School Library Journal
Gr 5-8-Told by 13-year-old Rosie, this marvelously funny story set in 1893 also paints an accurate picture of a small Illinois farm and of the first World's Fair. The Becketts rarely venture off their farm, except for Granddad, who journeys into town each day on the pretense of running errands. This cantankerous old man, whose antics steal the show, appears to be slightly senile, although he has a soft spot shared grudgingly and a past that he keeps close to his chest. When Aunt Euterpe invites Mama and her children to come to Chicago to see the World's Columbian Exposition, and encloses four train tickets, Mama sees this as the perfect opportunity to put some distance between teenaged Lottie and her unsuitable romantic interest. Apprehensive about leaving the farm, however, Mama asks Granddad to return her ticket by mail. When the train makes an unscheduled stop and he boards, the youngsters realize that their trip will include bumpy rides and stormy weather. Aunt Euterpe, a timid, wealthy widow, soon finds events spinning out of control.

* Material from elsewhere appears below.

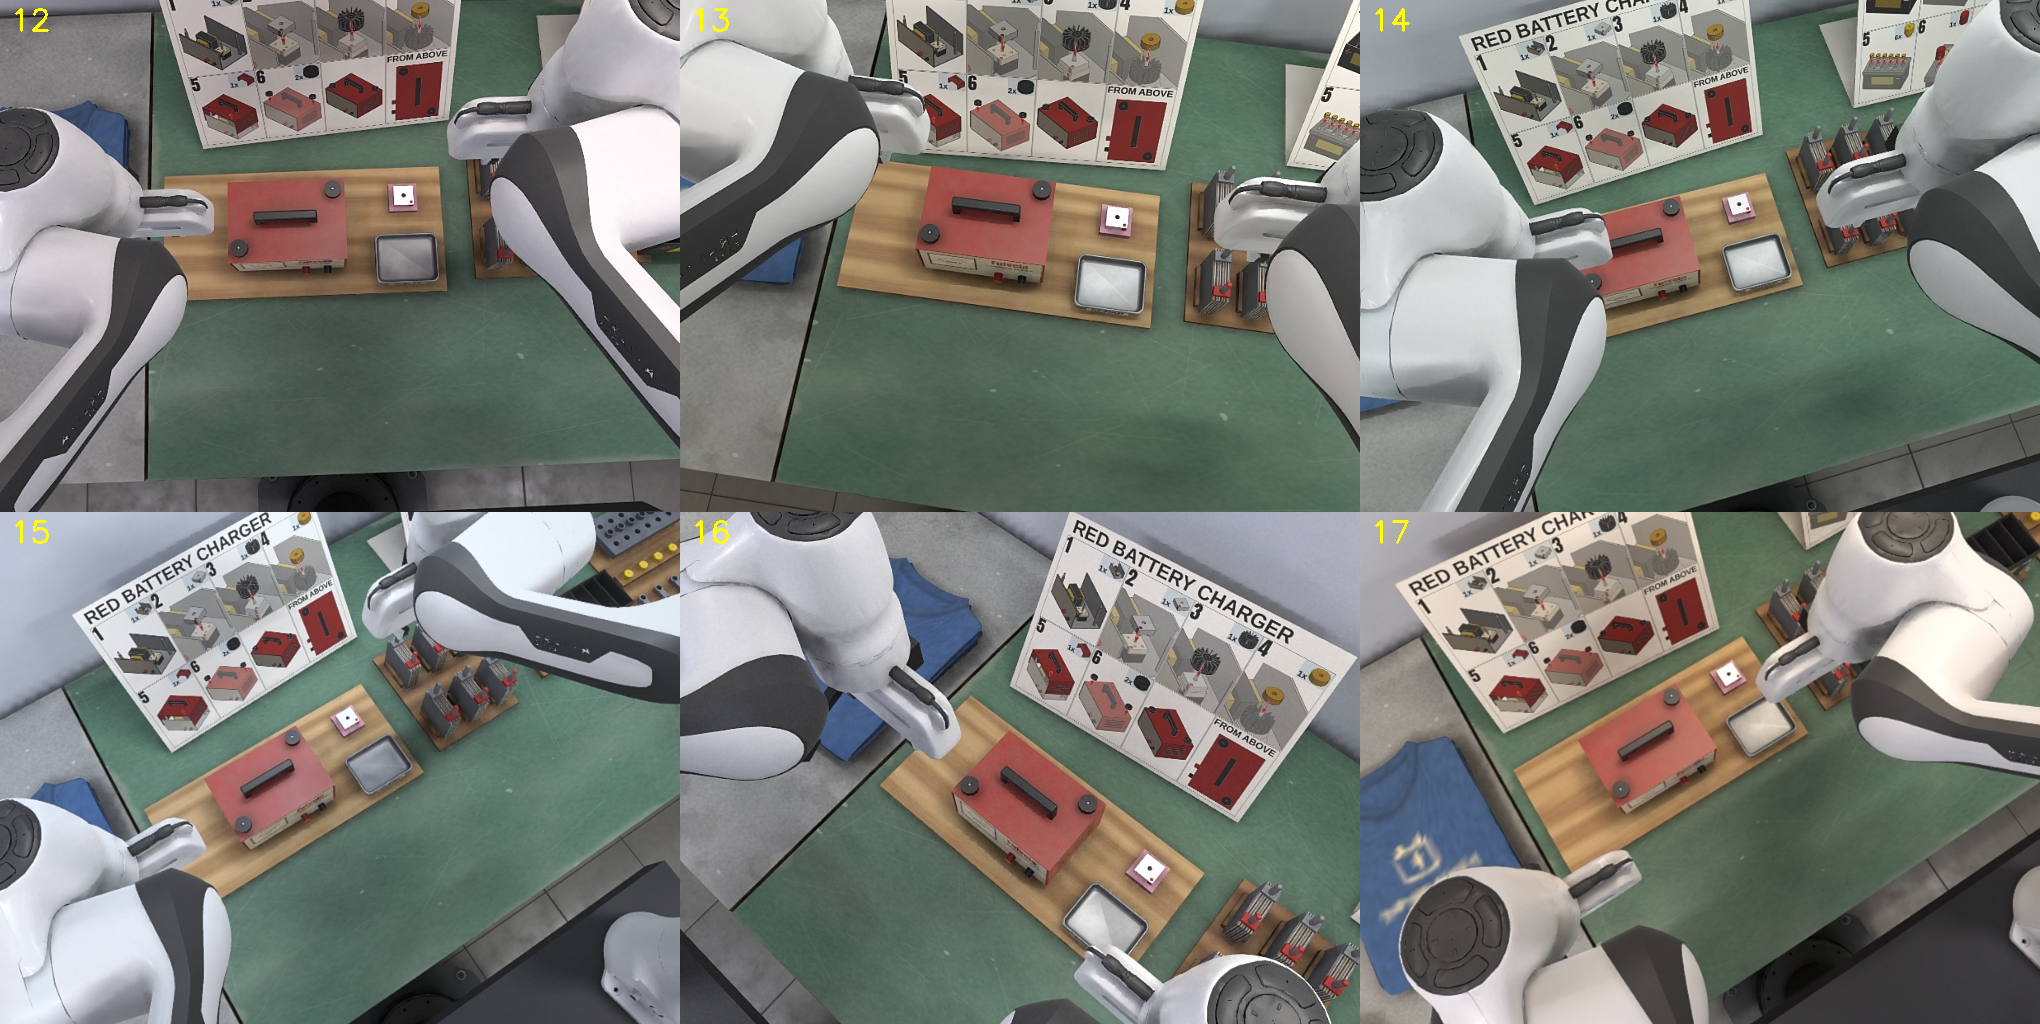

With Granddad and his dog leading the way around Chicago, and seven-year-old Buster following closely behind, rollicking adventures ensue. Famous firsts from the Fair are skillfully woven into this wonderful human-interest story, such as the first Ferris wheel and the introduction of hamburgers and postcards. Lillian Russell, Buffalo Bill Cody, Susan B. Anthony, and Scott Joplin are a few of the personages who make brief appearances. Occasional black-and-white photographs give readers a visual glimpse of the place and times.-Kit Vaughan, Midlothian Middle School, VA Copyright 2001 Cahners Business Information.
Child Magazine
A Child Magazine Best Book of 2001 Pick

"It was the last day of our old lives, and we didn't even know it." Thirteen-year-old Rosie Beckett's words prove true when Aunt Euterpe invites her family to the 1893 world fair in Chicago.

Kirkus Reviews
Into the quiet, routinized farm life of 14-year-old Rosie, older sister Lottie, and younger brother Buster comes a letter from Aunt Euterpe in Chicago, inviting them to the 1893 World's Fair. What ensues is a comic romp as the siblings and their scoundrelly Granddad descend on the World's Fair, going from the pavilions of the White City to the Midway (in Aunt Euterpe's words, "a sinkhole of corruption"). The story has a split personality of sorts: at the start, it shows every sign of being a coming-of-ager, with Rosie and Lottie both poised to advance into womanhood. When the party arrives in Chicago, however, the oversized character of Granddad hijacks the narrative. The plot devolves into a sitcom-the major players being the happily unrefined Granddad and Aunt Euterpe (a wannabe member of the gentry who is in perpetual mourning for her dead husband), and, of course, the World's Fair itself. When he restrains himself, Peck (A Year Down Yonder, 2000, etc.) is a master of evocative prose ("White electricity had lit the world and erased the stars . . . It was Greece and Rome again, and every column and curlicue lit by an incandescent bulb"). And if he goes over the top (both Buffalo Bill and Lillian Russell make wildly unlikely cameo appearances), he does it here with a contagious sense of exuberance. Not up to its promise, but good fun nonetheless. (Fiction. 10-14)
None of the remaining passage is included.